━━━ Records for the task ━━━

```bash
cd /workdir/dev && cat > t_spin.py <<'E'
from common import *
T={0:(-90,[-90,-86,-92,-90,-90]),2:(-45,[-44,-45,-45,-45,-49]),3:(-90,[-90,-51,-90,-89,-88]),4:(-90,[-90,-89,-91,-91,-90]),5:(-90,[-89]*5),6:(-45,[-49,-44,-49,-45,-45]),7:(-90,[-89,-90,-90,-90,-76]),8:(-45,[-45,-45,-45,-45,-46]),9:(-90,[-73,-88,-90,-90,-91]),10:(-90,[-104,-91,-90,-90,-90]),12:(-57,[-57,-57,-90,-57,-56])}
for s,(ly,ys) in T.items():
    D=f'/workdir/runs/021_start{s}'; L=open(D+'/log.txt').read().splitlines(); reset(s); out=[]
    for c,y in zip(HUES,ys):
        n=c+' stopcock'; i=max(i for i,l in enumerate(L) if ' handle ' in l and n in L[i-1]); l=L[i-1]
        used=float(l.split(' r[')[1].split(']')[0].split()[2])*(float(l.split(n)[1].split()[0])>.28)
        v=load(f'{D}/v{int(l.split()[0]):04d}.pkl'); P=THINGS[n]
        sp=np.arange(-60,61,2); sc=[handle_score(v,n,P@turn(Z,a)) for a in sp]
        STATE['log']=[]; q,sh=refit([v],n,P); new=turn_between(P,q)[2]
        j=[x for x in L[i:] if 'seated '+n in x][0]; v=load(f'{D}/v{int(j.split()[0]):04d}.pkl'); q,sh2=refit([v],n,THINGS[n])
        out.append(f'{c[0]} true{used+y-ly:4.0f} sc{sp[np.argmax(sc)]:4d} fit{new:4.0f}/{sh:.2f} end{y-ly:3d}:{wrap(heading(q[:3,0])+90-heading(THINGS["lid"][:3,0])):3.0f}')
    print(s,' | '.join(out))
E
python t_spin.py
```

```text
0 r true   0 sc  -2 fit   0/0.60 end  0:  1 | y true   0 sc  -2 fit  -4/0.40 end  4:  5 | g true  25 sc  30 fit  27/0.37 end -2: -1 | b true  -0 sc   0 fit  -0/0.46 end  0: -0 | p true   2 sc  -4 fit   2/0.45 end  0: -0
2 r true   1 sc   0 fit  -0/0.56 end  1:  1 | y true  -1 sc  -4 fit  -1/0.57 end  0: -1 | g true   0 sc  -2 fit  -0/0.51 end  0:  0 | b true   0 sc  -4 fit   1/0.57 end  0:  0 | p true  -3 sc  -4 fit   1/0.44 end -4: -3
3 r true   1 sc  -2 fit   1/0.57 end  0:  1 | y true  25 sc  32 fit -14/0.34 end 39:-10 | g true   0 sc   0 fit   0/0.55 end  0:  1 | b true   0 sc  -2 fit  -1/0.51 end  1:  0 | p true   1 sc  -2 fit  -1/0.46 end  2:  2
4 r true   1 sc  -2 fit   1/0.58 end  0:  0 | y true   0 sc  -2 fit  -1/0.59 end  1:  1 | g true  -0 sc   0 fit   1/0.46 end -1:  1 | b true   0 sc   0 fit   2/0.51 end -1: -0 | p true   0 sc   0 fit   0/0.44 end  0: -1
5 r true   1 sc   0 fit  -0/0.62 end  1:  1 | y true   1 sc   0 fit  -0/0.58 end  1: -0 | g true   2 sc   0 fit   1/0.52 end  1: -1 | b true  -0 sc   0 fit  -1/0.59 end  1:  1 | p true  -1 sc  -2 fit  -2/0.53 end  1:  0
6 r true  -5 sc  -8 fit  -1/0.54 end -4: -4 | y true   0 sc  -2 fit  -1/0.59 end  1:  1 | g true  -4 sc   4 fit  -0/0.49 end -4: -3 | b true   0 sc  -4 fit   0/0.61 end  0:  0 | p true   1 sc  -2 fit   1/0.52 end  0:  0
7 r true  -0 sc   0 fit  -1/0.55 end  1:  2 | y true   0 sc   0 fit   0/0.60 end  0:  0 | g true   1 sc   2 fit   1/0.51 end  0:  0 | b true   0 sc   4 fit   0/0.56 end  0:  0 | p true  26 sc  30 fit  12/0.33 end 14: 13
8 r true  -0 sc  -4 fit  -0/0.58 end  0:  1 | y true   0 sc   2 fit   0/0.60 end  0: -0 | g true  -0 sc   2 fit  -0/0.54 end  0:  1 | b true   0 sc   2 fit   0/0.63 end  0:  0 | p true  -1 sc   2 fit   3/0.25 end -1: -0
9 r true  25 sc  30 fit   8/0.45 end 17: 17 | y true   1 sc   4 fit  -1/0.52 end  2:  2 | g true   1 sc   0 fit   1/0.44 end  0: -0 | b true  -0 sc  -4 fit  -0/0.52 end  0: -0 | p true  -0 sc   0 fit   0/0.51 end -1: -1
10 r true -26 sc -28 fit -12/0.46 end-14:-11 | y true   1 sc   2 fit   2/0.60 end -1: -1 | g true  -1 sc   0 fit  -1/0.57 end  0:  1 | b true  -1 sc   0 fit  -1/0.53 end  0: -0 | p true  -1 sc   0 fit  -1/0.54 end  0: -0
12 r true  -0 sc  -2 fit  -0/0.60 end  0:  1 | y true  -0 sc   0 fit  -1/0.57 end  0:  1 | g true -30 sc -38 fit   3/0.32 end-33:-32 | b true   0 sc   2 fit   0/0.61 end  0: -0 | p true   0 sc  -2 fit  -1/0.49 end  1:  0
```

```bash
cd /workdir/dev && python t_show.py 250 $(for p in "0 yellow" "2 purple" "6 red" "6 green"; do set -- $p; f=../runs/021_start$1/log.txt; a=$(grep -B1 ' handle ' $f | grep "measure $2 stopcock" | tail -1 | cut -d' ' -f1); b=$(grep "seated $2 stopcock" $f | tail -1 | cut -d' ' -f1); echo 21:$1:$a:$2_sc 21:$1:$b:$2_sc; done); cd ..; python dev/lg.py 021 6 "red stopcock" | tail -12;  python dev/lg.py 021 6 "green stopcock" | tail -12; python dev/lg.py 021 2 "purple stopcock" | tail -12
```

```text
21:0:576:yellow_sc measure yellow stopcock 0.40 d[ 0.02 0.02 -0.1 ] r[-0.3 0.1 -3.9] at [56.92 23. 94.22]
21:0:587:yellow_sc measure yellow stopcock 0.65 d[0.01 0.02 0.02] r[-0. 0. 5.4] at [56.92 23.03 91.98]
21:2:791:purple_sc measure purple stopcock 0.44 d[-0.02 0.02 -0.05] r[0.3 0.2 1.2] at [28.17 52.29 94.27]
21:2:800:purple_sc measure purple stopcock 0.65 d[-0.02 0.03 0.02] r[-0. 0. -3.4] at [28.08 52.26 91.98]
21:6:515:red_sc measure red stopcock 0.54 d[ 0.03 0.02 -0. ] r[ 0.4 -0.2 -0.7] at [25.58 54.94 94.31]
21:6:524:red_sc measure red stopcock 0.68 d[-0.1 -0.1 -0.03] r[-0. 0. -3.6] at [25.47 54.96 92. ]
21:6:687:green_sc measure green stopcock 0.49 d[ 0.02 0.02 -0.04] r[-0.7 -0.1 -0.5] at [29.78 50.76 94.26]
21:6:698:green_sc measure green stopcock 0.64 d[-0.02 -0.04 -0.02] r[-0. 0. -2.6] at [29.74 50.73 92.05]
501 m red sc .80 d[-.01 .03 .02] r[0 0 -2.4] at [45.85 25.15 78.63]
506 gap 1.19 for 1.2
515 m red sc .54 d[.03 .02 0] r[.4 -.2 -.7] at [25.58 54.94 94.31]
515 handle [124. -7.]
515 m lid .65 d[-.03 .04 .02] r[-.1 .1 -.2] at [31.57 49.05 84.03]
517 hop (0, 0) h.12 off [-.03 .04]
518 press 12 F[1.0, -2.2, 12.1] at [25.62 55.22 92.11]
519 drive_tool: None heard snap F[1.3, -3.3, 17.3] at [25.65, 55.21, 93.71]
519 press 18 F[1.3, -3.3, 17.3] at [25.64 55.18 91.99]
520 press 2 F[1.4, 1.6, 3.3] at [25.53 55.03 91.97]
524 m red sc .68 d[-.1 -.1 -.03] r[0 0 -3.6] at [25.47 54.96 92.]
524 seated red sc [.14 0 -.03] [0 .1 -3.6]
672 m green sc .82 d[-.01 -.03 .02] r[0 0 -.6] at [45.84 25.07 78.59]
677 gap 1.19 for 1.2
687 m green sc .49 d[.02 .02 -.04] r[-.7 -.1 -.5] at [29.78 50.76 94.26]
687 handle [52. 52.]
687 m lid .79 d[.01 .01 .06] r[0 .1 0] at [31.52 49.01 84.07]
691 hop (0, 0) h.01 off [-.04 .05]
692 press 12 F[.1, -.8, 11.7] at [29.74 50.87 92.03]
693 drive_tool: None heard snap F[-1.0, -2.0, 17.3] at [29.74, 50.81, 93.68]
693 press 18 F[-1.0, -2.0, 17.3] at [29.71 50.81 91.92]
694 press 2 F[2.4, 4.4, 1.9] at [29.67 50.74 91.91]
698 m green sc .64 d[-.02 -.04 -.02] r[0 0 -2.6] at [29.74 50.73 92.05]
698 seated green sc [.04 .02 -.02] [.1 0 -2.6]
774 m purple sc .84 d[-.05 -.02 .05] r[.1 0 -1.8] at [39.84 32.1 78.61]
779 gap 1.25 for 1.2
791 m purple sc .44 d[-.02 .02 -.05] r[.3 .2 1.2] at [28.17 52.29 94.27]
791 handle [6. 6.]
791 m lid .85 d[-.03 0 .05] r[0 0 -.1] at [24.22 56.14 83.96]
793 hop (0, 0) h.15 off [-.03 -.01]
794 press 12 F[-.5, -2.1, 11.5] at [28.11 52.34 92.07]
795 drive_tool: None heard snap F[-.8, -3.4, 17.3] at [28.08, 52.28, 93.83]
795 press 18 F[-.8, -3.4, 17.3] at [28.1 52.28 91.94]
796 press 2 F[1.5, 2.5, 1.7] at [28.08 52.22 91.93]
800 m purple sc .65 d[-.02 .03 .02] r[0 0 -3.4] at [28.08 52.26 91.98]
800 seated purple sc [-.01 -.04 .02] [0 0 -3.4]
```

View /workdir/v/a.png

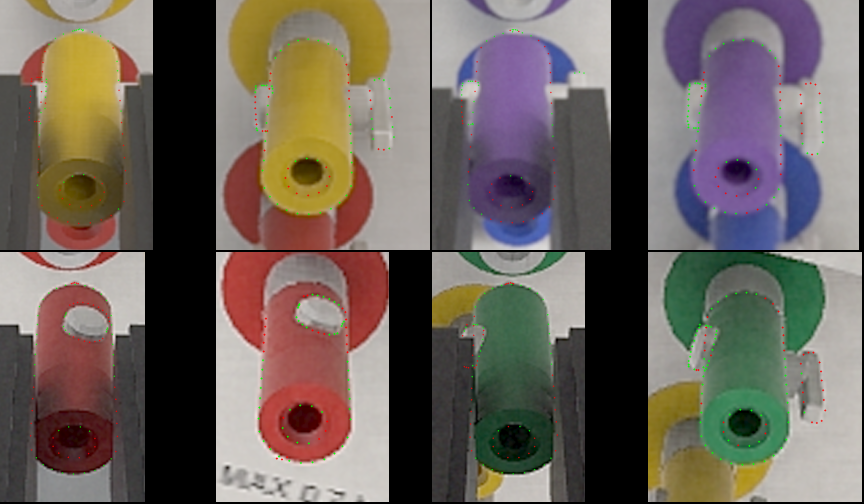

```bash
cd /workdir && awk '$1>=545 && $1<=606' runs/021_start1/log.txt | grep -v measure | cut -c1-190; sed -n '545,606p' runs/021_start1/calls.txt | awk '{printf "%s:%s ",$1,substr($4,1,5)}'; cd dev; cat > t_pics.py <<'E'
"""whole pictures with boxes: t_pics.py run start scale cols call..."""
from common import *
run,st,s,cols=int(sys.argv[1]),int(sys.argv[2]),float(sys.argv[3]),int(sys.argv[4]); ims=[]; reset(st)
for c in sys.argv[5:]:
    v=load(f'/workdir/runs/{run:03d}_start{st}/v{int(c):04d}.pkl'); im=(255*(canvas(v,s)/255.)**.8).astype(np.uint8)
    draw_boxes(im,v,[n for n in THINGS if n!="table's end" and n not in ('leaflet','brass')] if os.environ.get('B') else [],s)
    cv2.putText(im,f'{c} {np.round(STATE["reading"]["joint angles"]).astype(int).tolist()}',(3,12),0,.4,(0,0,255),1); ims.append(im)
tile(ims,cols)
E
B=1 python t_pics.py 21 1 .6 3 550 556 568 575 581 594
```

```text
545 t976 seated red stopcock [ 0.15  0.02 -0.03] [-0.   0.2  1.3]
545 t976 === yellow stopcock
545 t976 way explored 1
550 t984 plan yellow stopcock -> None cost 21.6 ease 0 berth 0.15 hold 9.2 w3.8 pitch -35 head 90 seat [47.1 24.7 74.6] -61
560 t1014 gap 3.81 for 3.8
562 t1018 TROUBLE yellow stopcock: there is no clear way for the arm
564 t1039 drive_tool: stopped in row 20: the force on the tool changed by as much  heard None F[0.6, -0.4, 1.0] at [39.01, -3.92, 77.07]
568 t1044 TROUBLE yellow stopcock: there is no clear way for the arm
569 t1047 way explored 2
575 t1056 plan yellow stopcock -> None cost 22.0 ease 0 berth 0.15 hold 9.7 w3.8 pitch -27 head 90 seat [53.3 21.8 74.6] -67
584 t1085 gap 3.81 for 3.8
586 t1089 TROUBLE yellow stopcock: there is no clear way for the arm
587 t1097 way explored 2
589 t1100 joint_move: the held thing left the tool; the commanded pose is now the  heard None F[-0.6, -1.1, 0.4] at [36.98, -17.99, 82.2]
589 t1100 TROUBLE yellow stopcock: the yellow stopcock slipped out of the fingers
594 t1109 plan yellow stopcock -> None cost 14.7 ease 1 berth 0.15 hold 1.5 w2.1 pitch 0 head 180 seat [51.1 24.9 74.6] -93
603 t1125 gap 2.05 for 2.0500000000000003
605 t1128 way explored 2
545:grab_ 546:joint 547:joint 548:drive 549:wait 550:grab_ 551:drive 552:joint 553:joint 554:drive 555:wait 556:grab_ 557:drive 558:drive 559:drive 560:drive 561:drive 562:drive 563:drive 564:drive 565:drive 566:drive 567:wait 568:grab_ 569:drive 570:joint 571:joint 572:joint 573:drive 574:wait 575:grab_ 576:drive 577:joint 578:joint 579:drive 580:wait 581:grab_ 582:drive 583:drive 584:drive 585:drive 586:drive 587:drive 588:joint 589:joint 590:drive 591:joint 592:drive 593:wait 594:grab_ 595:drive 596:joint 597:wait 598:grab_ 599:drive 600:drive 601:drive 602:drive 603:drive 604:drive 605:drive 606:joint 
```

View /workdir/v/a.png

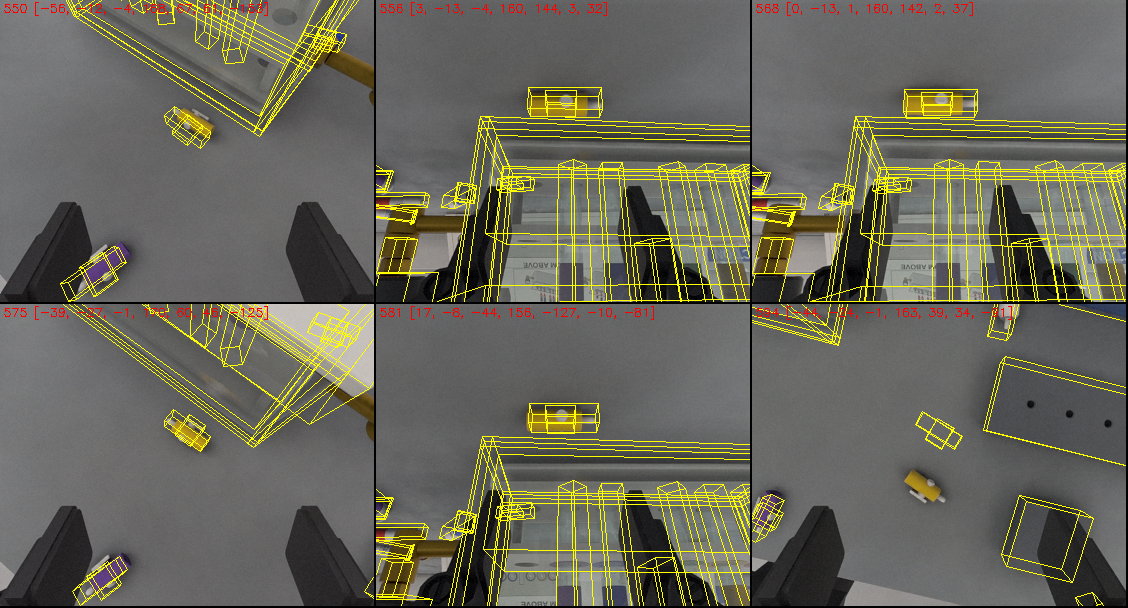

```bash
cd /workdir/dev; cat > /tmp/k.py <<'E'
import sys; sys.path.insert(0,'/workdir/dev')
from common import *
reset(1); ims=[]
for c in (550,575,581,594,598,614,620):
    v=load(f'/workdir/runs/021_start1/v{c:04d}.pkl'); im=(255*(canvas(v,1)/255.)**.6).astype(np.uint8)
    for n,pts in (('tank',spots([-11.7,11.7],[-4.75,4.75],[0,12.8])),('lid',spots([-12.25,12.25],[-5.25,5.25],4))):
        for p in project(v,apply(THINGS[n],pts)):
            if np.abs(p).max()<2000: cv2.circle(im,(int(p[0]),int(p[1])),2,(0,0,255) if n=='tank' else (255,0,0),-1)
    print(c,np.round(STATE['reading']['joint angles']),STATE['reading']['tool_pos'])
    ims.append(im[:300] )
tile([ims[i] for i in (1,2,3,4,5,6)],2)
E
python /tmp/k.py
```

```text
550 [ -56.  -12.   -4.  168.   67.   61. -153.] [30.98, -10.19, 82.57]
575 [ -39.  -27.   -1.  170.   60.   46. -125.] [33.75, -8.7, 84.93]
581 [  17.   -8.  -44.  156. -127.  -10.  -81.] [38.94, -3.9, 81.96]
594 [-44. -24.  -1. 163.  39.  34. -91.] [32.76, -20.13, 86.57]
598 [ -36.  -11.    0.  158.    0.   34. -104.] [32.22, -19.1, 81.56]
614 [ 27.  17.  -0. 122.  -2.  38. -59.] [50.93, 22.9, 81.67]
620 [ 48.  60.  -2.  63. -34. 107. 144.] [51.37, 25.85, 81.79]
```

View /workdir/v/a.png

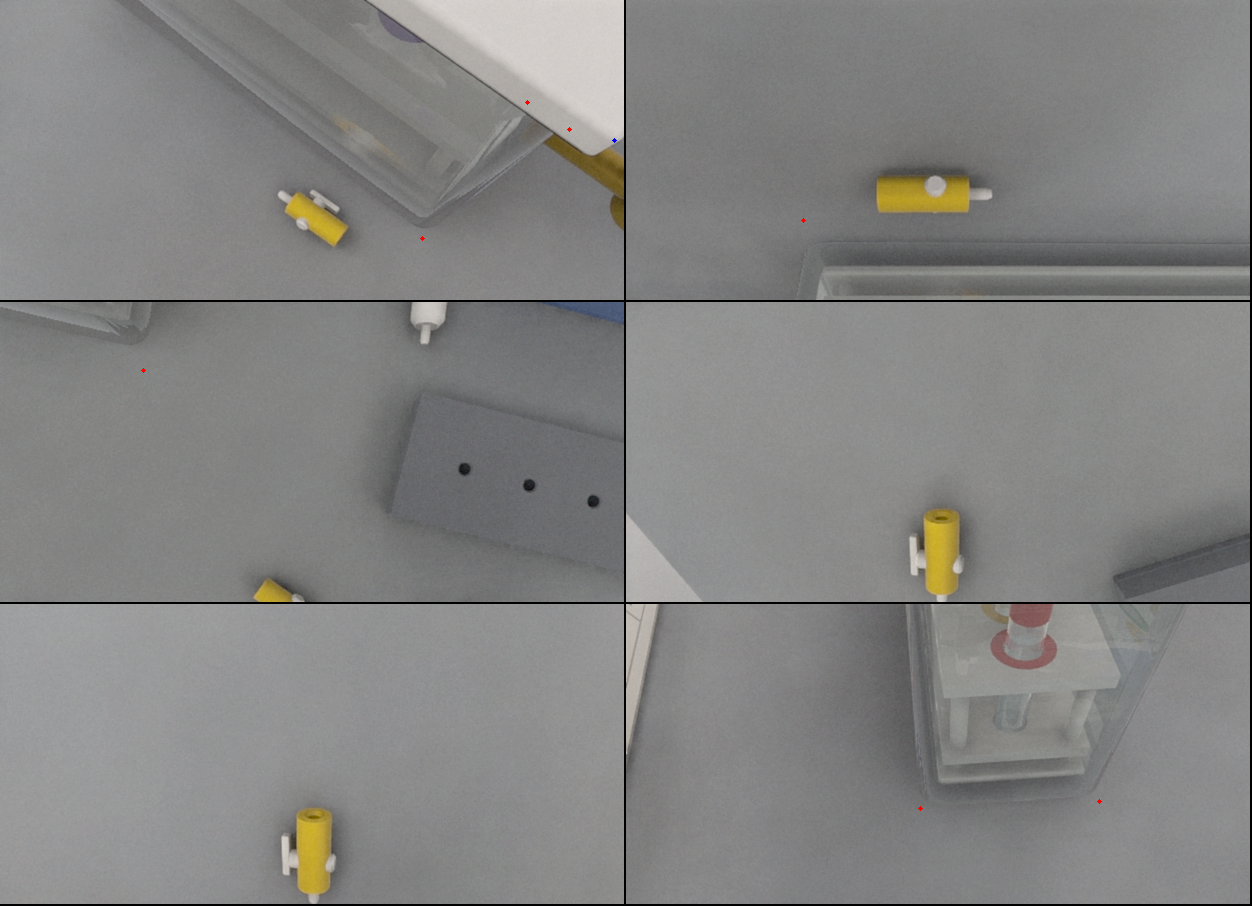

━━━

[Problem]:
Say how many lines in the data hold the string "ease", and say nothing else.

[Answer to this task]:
3